Неожиданно, к моему величайшему удивлению, мальчик нарушил торжественную тишину уставленной фолиантами комнаты.
– Надо же, как скучно. Похоже, пунктуальность не входит в число достоинств иезуитов, – сказал он и вдруг запел: – «В церкви тихой и пустой оказались мы с тобой!» – а потом продолжил уже нормальным тоном: – Спорим, Бошан сейчас завтракает в буфетной. Полагаю, он жуткий обжора. Хотя ужасно образованный. Выпускник Итона. Новообращенный, естественно. – Мальчик снова затянул свою песню, теперь уже громче: – «В церкви тихой и пустой оказались мы с тобой…»
В этот момент дверь распахнулась, и моим глазам предстала массивная величественная фигура в сутане, впрочем не способной скрыть явно выраженную дородность ее обладателя. В правой руке человек нес тарелку с большим двойным сэндвичем с сыром. Вошедший водрузил тарелку на письменный стол, предварительно аккуратно застелив его салфеткой, которую достал из верхнего ящика. Затем он тяжело уселся за стол и произнес то ли в виде извинения, то ли просто в воздух буквально следующее:
– Edere oportet ut vivas.
– Non vivere ut edas[2], – вполголоса отозвался сидевший возле меня маленький сноб.
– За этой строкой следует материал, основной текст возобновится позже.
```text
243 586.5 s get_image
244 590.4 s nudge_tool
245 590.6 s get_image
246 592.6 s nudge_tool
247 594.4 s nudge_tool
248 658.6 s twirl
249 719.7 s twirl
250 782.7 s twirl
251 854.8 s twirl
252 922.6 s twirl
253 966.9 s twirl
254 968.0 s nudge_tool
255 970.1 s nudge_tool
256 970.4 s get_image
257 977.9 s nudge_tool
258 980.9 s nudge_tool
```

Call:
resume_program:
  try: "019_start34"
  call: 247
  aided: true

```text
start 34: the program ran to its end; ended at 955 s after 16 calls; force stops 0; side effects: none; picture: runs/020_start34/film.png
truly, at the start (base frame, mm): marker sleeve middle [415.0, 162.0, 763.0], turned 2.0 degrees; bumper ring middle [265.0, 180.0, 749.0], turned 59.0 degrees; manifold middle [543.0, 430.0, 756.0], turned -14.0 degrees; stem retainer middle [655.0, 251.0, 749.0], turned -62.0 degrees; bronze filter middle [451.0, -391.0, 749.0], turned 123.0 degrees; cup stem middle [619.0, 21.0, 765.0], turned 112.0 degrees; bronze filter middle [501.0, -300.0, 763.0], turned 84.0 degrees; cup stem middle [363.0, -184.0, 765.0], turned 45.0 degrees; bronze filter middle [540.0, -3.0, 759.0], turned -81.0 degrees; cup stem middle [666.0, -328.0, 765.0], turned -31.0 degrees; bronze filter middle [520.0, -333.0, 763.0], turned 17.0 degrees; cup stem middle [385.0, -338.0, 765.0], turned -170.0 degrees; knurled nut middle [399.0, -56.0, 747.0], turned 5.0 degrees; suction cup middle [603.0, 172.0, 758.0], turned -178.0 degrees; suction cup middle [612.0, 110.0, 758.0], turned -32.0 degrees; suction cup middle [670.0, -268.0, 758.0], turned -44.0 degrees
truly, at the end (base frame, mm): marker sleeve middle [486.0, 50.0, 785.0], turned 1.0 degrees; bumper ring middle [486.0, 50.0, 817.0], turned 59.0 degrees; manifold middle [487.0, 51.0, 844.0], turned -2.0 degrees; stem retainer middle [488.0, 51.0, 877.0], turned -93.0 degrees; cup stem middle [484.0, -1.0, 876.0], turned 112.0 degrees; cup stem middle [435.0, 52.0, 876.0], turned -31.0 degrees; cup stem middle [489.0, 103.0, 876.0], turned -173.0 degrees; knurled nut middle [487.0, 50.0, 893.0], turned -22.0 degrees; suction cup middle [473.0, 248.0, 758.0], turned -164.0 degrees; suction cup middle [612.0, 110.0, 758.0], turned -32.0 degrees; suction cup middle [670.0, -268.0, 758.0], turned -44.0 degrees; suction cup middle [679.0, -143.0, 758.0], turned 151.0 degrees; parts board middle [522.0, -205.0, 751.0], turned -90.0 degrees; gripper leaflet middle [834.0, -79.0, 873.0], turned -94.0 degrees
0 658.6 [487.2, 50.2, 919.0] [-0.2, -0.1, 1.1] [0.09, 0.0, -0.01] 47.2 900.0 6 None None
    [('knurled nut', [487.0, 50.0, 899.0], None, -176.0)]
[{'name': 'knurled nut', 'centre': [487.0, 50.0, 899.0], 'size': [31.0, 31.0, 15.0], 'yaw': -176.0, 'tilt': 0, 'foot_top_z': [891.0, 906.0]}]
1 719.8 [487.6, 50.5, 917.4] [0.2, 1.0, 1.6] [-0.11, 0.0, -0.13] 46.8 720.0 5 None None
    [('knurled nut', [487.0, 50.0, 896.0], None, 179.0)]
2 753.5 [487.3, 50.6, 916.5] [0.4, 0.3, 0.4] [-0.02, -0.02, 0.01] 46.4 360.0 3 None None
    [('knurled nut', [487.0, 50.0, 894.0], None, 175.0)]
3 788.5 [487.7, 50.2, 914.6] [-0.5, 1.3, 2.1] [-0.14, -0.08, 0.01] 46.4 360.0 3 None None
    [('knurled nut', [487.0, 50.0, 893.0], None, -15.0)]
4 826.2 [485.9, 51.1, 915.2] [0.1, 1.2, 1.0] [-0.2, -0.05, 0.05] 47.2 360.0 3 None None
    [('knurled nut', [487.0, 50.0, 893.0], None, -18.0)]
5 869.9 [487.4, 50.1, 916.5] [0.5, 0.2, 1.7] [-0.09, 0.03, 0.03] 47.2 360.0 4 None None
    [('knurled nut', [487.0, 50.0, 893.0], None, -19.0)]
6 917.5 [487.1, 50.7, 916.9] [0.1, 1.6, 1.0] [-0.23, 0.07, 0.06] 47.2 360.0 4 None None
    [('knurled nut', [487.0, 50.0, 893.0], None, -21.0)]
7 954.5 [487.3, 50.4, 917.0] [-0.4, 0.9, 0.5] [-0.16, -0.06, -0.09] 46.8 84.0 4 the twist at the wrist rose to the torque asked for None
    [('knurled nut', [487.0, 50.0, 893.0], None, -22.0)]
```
– Хорошо, – кивнул прелат, который, вне всякого сомнения, был не кем иным, как отцом Бошаном. – Хотя ты и цитируешь Цицерона, о чем тебя, впрочем, не просили… – Здесь святой отец остановился, перевел взгляд с мальчика на меня и только потом продолжил: – Когда я подходил к храму науки, то услышал весьма нестройный напев…
– Есть у меня дурацкая привычка, – честно признался мой сосед. – Когда я нервничаю или жду кого-то, кто опаздывает, то непроизвольно начинаю петь…
– Да уж! – мрачно заметил Бошан. – Тогда встань и пой. Но только очень тебя прошу, ничего вульгар-ного.
Я с трудом подавил злорадный смешок. Сейчас этот маленький задавака выставит себя круглым дураком. Он медленно поднялся. Пауза явно затянулась. Затем, устремив взгляд куда-то вдаль, мимо отца Бошана, мальчик запел.
Он исполнял Panis Angelicus – один из наиболее сложных церковных гимнов на латыни. И когда сладостные и трогательные слова гимна, наполнив комнату, начали постепенно подниматься к небесам, глупая ухмылка исчезла с моего лица. Еще никогда прежде я не слышал столь чудесного и искреннего исполнения и такого голоса – чистого и чарующего. Я был совершенно покорен и полностью отдался во власть музыки. Когда стихли последние звуки, в комнате воцарилась гробовая тишина.
Я был ошеломлен и долго не мог прийти в себя от потрясения. И хотя в те времена мои музыкальные познания были крайне ограниченны, я не мог не понять, что этот разодетый вундеркинд действительно обладает редким – прекрасным и пленительным – голосом. Бошан тоже был явно впечатлен.